Zugpferd 5G in Davos: 2019 wird gutes Jahr für Branche

Telekommunikationsbranche gibt sich zuversichtlich

Seit gestern läuft das Welt­wirt­schafts­forum (World Economic Forum) im schwei­ze­ri­schen Davos. Drei Tage werden sich hoch­ran­gige Wirt­schafts­ver­treter und Welt­po­li­tiker treffen und mitein­ander über aktu­elle Themen aus der Wirt­schaft disku­tieren. Dabei geht es auch um "5G", einem welt­weiten Stan­dard, der auf verschie­denen Frequenzen und in verschie­denen Regionen bereits ausge­rollt wurde oder bald wird.

Die Tech­no­lo­gie­branche steht nach Aussage von Indus­trie-Mana­gern vor einem guten Jahr 2019. „Viele Tech­no­lo­gien sind derzeit an einem Wende­punkt“, sagte der Verwal­tungs­rats-Vize­chef des chine­si­schen Tech­no­lo­gie­un­ter­neh­mens Huawei, Ken Hu, gestern auf der Jahres­ta­gung des Welt­wirt­schafts­fo­rums in Davos. Insge­samt dürfte es ein großes Jahr für die "Tech-Indus­trie" werden, in dem der neue Mobil­funk­stan­dard 5G die Haupt­rolle spielen werde.

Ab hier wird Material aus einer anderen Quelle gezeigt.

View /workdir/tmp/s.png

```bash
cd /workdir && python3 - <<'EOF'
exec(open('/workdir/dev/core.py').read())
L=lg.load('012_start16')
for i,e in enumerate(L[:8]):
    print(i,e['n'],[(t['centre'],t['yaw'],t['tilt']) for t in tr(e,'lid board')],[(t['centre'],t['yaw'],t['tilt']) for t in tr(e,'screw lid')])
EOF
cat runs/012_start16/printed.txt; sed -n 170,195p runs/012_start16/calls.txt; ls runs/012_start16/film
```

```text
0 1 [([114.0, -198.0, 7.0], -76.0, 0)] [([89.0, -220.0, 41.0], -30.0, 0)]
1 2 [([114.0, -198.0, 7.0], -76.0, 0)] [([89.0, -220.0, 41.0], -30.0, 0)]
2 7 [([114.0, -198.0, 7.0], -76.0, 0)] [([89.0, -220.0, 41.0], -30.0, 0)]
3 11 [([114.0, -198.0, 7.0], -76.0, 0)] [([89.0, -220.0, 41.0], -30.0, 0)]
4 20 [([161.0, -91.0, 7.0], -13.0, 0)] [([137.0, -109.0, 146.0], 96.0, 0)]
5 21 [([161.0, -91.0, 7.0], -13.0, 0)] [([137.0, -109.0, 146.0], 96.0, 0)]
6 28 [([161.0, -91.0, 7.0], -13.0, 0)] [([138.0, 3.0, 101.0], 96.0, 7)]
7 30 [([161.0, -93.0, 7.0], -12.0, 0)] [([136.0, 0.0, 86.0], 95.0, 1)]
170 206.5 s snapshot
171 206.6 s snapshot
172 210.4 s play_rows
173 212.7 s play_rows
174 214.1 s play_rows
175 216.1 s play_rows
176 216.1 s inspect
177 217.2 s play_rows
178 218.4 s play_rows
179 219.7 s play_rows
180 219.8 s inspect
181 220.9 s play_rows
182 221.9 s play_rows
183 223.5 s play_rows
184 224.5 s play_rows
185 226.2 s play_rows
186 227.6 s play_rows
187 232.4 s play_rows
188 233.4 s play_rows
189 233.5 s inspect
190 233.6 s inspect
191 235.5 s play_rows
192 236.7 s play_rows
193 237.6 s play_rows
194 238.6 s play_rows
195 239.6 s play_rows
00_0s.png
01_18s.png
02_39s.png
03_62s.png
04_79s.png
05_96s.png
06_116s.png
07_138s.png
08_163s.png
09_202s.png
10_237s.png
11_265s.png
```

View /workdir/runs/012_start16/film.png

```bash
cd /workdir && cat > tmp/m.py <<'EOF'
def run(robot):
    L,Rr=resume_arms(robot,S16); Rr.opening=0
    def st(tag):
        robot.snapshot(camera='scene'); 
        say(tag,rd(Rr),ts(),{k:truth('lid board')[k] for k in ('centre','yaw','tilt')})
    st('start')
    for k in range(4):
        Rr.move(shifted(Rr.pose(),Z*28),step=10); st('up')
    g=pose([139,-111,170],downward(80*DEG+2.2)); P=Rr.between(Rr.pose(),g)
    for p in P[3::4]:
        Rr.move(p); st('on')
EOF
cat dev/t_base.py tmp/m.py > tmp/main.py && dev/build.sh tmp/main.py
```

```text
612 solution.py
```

Der Professor für Okonomie, Klaus Schwab, ist der Gründer des Weltwirtschaftsforums in Davos.

Der Professor für Okonomie, Klaus Schwab, ist der Gründer des Weltwirtschaftsforums in Davos.
Foto: Picture Alliance / dpa

Ähnlich sieht es Rajeev Suri, Chef des finni­schen Netz­werk­aus­rüs­ters Nokia-Networks: "Künftig wird der tech­no­lo­gi­sche Fort­schritt viel mehr Menschen zugute kommen!" Die große Kluft der Vergan­gen­heit zwischen Menschen mit Zugang zur Digi­ta­li­sie­rung und solchen ohne Zugang werde keine Rolle mehr spielen, da viel mehr Leute Zugang zur Technik erhalten würden. Durch moderne Technik wie den schnellen Daten­funk 5G würden zudem immer mehr Rechen­leis­tung und Daten­spei­cher dezen­tra­li­siert vor Ort möglich.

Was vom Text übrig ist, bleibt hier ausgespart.